Oscar listened, occasionally raised an eyebrow, and once threw a grape at him.
“You’re not gonna survive this season if you keep dating someone smarter than you,” Lando said eventually, pointing at Oscar with his water bottle.
Oscar shrugged. “I like suffering.”
I laughed. I couldn’t help it.
It was strange — seeing this version of Oscar. Not the one hunched over data sheets or half-asleep on flights. But the one who let his guard down, even if it was just a little, around the one person who knew how to poke and prod at him until he smiled.
That night, after the media chaos died down and the sun dipped low over the circuit, we walked back to the hotel hand-in-hand.
“You okay?” Oscar asked, squeezing my fingers gently.
“With Lando?” I smiled. “He’s insane. But I think I passed the vibe check.”
“I’m definitely going to be his favourite now,” I teased. “He’s going to text me more than he texts you.”
Oscar side-eyed me. “I don’t like how real that sounds.”
We stopped at the elevator. He turned to me, quiet for a second.
“I liked having you there today.”
I looked up at him. “You mean in your world?”
He nodded. “It’s better with you in it.”
He didn’t say things often, but when he did — they landed like thunder.
I kissed him on the cheek, soft and quick, and said, “I’ll remind you of that when Lando inevitably drags me into a prank war.”
Oscar deadpanned, “If he tries anything, I’m replacing his protein powder with flour.”
I laughed so hard I nearly missed our floor.

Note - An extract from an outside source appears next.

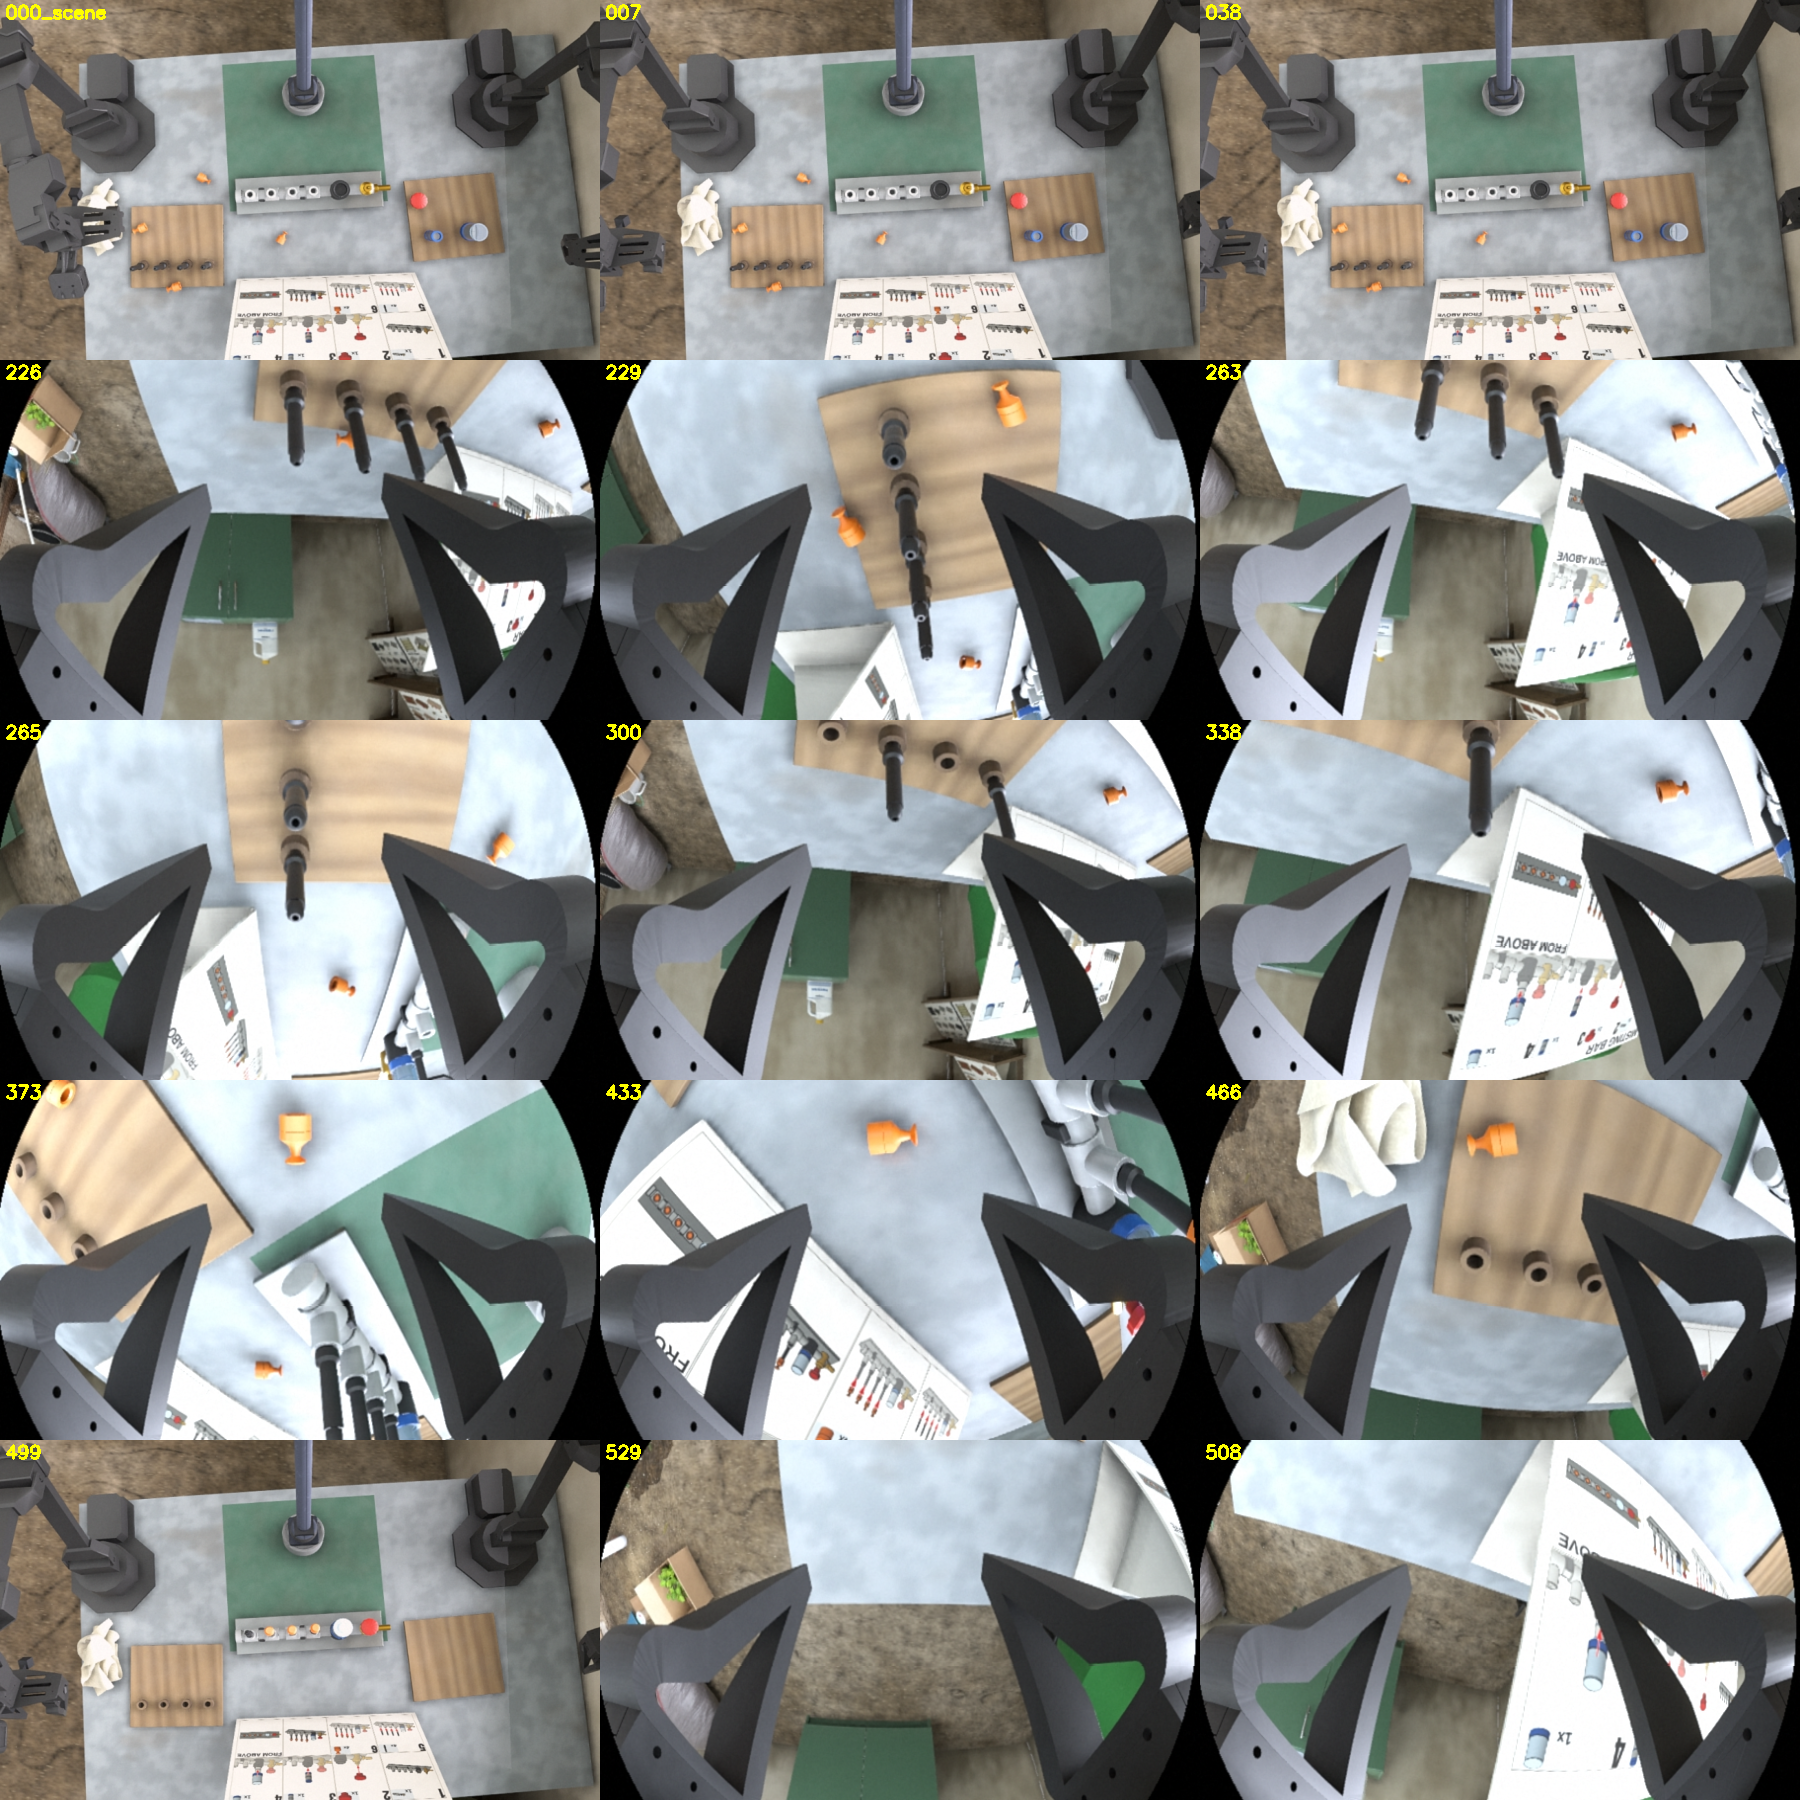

And that was the day I met Lando Norris.
The day I became part of the chaos — not just someone on the sidelines, watching.
Now, one night, under the soft glow of a Monaco terrace, he asked,
“Are you sure you don’t love him anymore?”
I hesitated. Took a breath.
“I’m not sure about that.”
“But I am sure he doesn’t love me right.”
Lando didn’t smile. Didn’t push.
He just looked at me with that calm, like he already knew before I did.
“Then maybe it’s time someone loves you properly.”
No rushed kisses, no dramatic confessions.
Just glances that stayed a second too long, silences that didn’t hurt, and coffee shared without pain.
Until one afternoon, Oscar came back.
Knocked on the door like he still had the right. Held flowers. Not wild or stolen. Expensive. Polished.
“I didn’t want it to end like this,” he said.
“I didn’t want to leave,” he continued, voice cracking. “But you… you left too.”
“Because I was breaking trying to stay,” I whispered.
“Is there someone else?” he asked, blunt and hurt.
“It’s not about someone else,” I said firmly.
“It’s about me. About what I deserve. And what you forgot how to give.”
And for the first time, it didn’t break me.
Not because I didn’t love him, because I finally understood I couldn’t love for the both of us.
When I closed the door behind him tears came, not from regret, but because ending something real always hurts.
With a colder heart, yes.
And when I saw Lando again, he didn’t say a word.
Just opened the door, poured me tea and sat beside me as if the world wasn’t burning, as if I wasn’t made of ash.
And for the first time in a long time…I didn’t feel broken.
I didn’t want to leave, but I did because this time... I chose me.